There must be a weakness. A way in. There must be something wrong with him.
His average is not yet 50. Not yet. But it seems like he should average infinity. His wicket brings puzzled looks, and you want to see the replay straight away, to make sure that something weird didn’t just happen.
There are no wild triggers. He isn’t clearing his front leg, letting his hands grope or slicing inside the ball. There will be no children copying his idiosyncrasies. There is one twirl of the bat, his feet going into a wide stance. He taps his bat between three and five times. And he bats.
He is programmed to bat.
You feel he would do it the exact same way if someone was throwing stones at his head from gully or the band Cannibal Corpse were playing at short leg.
In defense he has this almost boring characteristic of using the very middle of the bat, and watching the ball until it hits it in a freakishly earnest way. If the ball is short, he gets on top of it. If it is full, he moves positively towards it. The moment it leaves his bat, he looks for a single, as if his mind says, “home secure, must source food”.
Balls outside off stump have him into position so early that his biggest decision seems to be where he wants to hit it, not if. Often he doesn’t play at all, which consists of him moving across his stumps and hiding his bat behind his back. Watching the whole display from a bunker of his own design.
Then there are the guides. If there is a hole in the field, Williamson will put the ball there. He may not smash or slash it there, but he will guide it there and take whatever runs he needs. Modern cricket has decided that hole will be third man. Williamson will keep hitting the ball there until cricket has to make a decision.
If he thinks he needs to do something more than a guide, he hits through and turns his guide into a cut, or a back-foot punch. He’s in the right spot for all of them. It just depends on where his artificial batting consciousness thinks there is a better chance of the maximum amount of runs.

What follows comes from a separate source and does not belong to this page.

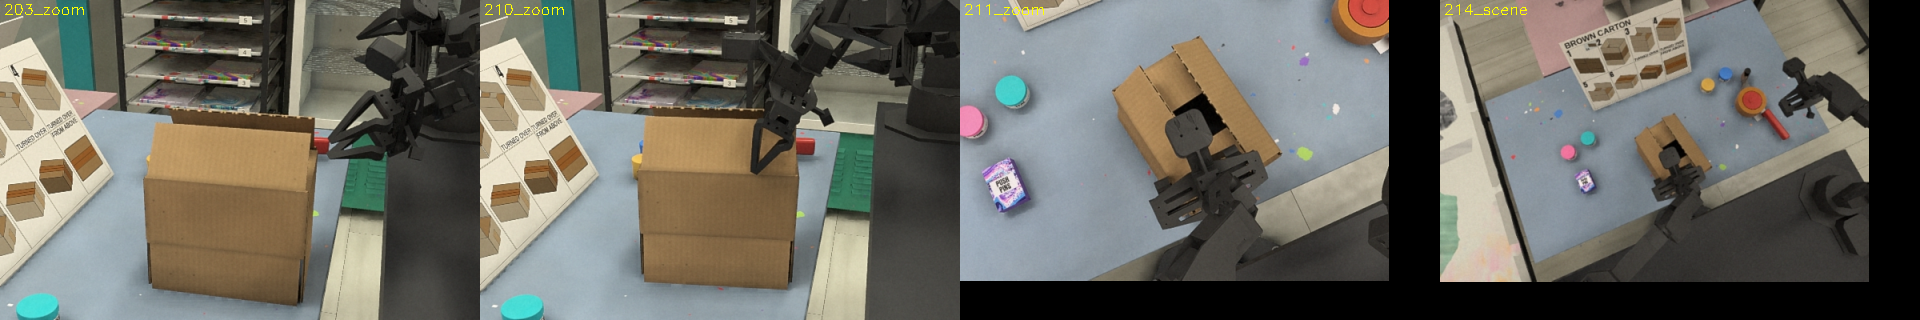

If the ball is full, from a position almost identical to his forward defence, he pushes through the line. The follow through is finishing as mid-off or cover is scrambling to stop the unerringly well-timed shot. If the ball is straight and full, it is punched back past the bowler. It’s not a sexy on drive, it’s a repeatable on drive. When too straight, it is turned, midwicket, backward square, wherever there is no one to stop it. All of it on autopilot.
Short balls at his body are pulled with a security that mocks other men who play the same shot. It’s not risky, or hurried, it’s just played hard to the boundary. Bouncing him seems like a complete waste of your energy levels.
Bowling to him seems like a complete waste of your energy levels.
Kane Williamson will complete his hundred at Lord’s on Saturday. If not, the only think that can stop him making a hundred at Lord’s would be a sudden zombie outbreak or Test cricket being smothered to death by a bag of T20 franchise cash.
At 24, he has an unbeaten 242 and eight other Test centuries. He should be on billboards. People should be drinking his soft drink. His face should be tattooed on tramp stamps the world over.
But he is the style-less assassin. An amalgam of all the best cricket technique. Too perfect and correct to be a rock star. He’s too appropriate for a rock star. He makes too many correct choices.
Cricket academy leaders the world over have been trying to birth Williamson in cricket test tubes. And here he is. He does it all, simply, without fuss or gimmick. A child could not imitate him any better than they could bring a textbook to life.
He doesn’t bring vengeance and pain with the bat, he brings the appropriate action. Then another appropriate action. Then hundreds more. All perfectly planned, brilliantly executed and almost joyless in their execution.
Williamson is a state of the art modern batting machine. An unbeatable cricket cyborg.